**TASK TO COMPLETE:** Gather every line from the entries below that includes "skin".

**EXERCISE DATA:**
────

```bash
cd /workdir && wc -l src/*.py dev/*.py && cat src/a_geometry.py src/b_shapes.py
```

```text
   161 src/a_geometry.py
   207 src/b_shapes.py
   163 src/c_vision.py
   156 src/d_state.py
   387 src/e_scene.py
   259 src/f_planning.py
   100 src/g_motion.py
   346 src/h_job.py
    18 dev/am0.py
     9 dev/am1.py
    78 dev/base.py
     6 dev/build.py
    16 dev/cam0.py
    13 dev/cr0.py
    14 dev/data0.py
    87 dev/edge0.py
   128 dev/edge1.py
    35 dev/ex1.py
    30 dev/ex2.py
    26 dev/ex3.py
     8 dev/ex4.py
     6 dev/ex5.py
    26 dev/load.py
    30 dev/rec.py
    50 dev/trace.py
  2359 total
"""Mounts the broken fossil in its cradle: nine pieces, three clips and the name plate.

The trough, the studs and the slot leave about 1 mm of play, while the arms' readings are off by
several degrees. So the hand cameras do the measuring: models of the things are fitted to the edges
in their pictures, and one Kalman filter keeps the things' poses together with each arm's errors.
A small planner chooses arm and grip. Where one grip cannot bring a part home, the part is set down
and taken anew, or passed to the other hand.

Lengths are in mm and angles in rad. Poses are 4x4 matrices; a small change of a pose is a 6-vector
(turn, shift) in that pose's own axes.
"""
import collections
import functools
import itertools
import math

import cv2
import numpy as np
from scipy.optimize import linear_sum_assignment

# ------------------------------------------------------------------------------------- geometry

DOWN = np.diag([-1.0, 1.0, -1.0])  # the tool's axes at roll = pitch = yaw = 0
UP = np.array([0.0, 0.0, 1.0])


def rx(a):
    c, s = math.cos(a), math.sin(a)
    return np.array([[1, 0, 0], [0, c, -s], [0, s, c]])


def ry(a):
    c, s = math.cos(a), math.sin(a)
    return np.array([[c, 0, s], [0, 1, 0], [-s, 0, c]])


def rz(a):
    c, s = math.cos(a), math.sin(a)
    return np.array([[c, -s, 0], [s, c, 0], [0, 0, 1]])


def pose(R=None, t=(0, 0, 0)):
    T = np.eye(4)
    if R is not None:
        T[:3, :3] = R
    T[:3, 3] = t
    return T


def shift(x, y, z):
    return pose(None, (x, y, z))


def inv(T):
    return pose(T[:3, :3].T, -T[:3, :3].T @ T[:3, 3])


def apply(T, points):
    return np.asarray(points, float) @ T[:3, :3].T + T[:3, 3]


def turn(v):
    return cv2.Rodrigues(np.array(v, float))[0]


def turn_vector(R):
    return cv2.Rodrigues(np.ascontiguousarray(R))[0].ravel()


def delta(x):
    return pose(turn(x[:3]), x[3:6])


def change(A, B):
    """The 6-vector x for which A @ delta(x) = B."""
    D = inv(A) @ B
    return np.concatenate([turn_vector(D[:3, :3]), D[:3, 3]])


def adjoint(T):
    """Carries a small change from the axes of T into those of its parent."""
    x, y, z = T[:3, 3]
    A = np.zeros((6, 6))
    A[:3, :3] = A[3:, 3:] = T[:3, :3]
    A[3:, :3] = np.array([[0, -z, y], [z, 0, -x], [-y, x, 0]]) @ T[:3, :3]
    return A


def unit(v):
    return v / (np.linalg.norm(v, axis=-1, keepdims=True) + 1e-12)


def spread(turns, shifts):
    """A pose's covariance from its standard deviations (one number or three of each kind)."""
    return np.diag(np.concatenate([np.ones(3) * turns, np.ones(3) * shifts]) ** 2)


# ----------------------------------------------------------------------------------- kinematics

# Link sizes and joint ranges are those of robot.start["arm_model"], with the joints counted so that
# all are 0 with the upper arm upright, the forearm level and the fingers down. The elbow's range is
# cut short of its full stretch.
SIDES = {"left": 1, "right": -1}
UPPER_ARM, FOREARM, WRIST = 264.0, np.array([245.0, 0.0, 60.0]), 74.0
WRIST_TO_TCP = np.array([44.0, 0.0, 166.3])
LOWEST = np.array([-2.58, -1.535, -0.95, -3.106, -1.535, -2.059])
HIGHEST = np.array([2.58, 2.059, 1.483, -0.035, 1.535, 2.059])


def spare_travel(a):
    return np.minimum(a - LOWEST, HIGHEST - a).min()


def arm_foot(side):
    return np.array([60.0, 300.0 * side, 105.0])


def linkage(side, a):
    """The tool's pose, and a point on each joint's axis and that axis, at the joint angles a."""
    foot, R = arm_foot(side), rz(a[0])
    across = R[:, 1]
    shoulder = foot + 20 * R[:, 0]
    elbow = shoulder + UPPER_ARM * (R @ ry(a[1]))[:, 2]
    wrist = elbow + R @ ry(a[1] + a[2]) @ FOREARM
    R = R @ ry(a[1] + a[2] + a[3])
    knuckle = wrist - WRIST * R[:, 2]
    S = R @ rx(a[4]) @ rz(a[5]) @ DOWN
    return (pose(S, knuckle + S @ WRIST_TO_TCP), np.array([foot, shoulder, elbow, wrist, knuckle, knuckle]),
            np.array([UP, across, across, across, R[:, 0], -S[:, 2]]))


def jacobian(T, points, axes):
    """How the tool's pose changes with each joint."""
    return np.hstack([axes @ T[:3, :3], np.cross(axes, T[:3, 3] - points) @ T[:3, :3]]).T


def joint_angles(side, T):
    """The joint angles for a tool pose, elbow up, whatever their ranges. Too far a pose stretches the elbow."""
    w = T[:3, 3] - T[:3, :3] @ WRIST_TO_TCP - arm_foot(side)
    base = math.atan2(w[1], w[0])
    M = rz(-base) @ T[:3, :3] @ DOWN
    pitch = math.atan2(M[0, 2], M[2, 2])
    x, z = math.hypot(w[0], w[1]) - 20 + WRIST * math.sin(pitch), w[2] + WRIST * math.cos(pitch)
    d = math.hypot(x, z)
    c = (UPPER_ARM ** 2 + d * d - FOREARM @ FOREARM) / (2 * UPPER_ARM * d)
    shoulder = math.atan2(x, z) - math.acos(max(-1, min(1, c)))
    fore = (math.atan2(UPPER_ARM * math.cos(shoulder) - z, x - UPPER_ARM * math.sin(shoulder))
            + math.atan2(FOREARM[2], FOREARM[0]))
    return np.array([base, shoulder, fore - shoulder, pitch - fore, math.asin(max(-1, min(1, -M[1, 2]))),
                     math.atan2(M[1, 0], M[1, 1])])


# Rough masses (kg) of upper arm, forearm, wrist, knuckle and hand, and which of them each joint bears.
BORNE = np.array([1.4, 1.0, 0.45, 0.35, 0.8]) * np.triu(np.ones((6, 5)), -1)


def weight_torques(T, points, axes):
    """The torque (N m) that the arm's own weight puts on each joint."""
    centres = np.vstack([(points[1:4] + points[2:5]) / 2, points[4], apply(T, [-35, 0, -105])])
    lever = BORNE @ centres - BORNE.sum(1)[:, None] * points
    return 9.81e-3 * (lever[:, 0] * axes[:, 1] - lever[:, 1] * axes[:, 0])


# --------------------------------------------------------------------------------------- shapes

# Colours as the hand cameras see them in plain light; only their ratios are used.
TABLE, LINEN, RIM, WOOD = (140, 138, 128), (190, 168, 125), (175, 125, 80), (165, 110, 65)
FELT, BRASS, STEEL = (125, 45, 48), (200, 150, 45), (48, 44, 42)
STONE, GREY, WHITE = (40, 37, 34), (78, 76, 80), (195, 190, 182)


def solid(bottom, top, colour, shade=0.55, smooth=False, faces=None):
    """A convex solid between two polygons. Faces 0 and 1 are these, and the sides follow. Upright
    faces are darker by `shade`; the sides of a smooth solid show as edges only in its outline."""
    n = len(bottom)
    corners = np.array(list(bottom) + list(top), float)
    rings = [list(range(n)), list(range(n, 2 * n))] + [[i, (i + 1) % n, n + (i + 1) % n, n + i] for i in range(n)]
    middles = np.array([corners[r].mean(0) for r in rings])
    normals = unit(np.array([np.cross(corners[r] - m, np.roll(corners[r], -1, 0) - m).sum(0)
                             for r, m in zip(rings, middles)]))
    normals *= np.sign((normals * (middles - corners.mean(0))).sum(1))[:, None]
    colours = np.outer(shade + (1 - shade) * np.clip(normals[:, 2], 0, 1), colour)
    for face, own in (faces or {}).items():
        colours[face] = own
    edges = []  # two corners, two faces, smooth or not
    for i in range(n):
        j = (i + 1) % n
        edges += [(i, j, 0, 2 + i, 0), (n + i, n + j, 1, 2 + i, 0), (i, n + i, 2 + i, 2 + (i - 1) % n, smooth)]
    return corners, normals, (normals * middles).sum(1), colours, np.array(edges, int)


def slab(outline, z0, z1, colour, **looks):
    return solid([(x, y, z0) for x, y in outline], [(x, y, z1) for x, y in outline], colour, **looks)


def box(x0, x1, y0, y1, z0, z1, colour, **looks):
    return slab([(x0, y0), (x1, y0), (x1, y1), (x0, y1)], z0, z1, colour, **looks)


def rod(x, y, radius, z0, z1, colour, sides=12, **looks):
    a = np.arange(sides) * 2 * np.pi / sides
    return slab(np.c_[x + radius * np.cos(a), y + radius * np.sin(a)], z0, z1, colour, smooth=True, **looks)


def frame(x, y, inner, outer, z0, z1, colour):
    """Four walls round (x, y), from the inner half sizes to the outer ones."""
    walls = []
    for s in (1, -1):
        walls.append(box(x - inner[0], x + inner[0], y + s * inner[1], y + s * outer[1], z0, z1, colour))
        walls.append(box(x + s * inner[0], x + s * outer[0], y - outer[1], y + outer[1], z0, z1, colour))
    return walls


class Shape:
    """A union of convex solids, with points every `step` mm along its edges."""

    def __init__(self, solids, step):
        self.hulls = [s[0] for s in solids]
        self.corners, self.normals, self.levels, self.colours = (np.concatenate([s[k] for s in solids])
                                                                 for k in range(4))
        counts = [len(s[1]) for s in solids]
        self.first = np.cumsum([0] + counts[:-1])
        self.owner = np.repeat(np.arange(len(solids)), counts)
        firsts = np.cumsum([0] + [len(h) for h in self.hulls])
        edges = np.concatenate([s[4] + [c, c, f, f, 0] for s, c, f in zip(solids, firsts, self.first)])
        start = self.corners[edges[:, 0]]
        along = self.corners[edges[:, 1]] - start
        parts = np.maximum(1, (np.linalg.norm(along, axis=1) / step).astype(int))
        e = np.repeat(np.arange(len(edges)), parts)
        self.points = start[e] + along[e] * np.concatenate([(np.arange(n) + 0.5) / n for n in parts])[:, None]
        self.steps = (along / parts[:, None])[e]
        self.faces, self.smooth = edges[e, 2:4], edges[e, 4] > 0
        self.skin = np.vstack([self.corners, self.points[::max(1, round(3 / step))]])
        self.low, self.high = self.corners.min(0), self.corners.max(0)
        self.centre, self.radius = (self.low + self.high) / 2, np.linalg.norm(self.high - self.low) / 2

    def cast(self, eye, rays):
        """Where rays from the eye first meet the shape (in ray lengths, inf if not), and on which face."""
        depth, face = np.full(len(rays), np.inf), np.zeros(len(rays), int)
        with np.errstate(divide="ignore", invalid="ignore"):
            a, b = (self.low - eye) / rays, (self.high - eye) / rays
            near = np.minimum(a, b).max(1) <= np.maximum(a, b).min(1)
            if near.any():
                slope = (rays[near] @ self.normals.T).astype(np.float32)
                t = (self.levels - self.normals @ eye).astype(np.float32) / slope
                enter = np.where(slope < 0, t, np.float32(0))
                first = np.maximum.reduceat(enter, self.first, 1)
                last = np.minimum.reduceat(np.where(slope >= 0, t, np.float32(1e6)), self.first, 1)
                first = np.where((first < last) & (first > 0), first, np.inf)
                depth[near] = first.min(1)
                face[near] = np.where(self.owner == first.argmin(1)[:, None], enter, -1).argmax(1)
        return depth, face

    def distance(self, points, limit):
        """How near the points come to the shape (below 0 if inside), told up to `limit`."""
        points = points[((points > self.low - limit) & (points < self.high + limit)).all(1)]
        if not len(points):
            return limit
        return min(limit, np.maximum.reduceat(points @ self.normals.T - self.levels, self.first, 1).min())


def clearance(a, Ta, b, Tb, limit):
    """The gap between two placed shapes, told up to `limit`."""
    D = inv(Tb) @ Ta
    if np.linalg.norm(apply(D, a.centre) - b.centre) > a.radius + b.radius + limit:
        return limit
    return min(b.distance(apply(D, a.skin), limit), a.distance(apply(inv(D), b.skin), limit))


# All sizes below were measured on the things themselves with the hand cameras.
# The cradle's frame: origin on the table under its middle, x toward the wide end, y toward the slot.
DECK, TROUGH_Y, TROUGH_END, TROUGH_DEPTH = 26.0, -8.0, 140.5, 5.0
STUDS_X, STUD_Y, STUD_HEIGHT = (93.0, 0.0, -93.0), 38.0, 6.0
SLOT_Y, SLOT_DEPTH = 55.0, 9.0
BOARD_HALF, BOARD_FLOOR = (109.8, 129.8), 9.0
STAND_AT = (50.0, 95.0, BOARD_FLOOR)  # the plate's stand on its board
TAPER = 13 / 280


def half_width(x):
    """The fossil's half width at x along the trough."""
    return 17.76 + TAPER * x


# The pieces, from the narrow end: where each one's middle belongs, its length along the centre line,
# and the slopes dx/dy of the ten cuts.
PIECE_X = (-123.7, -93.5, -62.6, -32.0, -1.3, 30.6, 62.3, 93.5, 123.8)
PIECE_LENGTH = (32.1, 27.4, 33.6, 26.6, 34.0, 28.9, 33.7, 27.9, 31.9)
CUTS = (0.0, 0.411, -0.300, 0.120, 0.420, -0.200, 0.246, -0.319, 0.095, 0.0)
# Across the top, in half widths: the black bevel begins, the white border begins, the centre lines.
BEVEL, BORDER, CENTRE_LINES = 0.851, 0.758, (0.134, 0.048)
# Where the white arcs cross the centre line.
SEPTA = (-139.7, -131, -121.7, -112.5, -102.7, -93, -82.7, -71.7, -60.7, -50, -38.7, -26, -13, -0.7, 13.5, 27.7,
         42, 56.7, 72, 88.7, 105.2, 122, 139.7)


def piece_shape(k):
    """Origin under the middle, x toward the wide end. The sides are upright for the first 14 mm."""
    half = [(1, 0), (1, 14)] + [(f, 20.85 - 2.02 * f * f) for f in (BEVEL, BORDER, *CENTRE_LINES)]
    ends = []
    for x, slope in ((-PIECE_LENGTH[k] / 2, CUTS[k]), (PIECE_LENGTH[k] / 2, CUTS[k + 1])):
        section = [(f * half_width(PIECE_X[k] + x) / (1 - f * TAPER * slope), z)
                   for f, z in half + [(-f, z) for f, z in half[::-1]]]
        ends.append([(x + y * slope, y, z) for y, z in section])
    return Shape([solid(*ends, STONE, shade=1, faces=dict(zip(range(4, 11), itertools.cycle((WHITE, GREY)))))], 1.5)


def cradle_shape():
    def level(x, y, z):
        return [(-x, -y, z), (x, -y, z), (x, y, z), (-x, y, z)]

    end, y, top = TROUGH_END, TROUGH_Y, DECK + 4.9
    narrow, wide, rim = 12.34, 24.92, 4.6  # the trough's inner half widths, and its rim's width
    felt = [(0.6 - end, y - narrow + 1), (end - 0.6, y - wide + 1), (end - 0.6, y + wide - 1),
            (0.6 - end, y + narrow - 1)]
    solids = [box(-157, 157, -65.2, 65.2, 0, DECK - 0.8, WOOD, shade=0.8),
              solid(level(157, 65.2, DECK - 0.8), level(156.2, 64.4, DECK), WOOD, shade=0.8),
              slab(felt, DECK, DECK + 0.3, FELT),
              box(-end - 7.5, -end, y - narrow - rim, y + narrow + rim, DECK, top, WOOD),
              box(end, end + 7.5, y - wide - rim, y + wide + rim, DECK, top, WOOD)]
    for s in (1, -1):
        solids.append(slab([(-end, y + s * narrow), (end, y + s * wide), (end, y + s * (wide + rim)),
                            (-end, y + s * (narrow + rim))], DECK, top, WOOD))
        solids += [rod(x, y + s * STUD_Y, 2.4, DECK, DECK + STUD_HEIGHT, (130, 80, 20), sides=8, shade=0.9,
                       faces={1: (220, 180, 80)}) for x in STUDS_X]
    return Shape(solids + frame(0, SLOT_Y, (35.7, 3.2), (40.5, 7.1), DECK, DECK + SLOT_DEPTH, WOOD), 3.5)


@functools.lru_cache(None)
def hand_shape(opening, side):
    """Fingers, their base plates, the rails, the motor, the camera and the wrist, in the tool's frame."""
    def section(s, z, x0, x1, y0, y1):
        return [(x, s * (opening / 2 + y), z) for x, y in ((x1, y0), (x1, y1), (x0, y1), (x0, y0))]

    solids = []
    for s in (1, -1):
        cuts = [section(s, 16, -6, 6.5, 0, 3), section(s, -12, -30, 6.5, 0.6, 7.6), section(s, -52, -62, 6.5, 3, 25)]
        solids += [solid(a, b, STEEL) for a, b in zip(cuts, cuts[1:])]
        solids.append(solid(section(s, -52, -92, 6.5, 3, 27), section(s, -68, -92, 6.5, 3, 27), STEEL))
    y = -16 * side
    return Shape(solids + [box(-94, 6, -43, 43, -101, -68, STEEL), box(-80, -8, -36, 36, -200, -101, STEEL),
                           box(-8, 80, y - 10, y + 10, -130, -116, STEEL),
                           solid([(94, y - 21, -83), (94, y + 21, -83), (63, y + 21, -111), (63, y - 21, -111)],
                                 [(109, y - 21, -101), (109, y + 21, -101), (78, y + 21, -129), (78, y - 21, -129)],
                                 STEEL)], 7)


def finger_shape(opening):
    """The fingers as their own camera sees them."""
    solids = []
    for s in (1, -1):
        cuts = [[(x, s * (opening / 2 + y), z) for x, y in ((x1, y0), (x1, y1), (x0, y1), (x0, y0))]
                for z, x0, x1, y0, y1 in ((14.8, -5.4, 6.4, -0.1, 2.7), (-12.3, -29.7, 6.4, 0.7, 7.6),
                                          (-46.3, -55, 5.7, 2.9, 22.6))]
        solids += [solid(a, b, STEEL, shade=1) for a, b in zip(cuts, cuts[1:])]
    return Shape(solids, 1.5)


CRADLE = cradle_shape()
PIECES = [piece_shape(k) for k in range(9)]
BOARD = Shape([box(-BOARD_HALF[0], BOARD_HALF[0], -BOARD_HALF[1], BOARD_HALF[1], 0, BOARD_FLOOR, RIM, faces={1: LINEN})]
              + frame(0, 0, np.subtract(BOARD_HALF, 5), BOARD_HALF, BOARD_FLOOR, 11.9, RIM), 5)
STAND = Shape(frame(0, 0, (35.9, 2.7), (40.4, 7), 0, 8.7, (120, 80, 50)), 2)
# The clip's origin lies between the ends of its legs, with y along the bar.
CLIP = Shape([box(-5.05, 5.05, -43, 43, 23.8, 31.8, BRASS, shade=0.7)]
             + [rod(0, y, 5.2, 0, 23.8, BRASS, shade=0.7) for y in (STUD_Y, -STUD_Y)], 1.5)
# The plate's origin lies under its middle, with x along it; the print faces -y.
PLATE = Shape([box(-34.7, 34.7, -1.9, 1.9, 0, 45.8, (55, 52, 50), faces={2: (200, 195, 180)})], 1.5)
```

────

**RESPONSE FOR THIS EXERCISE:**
        self.skin = np.vstack([self.corners, self.points[::max(1, round(3 / step))]])
    return min(b.distance(apply(D, a.skin), limit), a.distance(apply(inv(D), b.skin), limit))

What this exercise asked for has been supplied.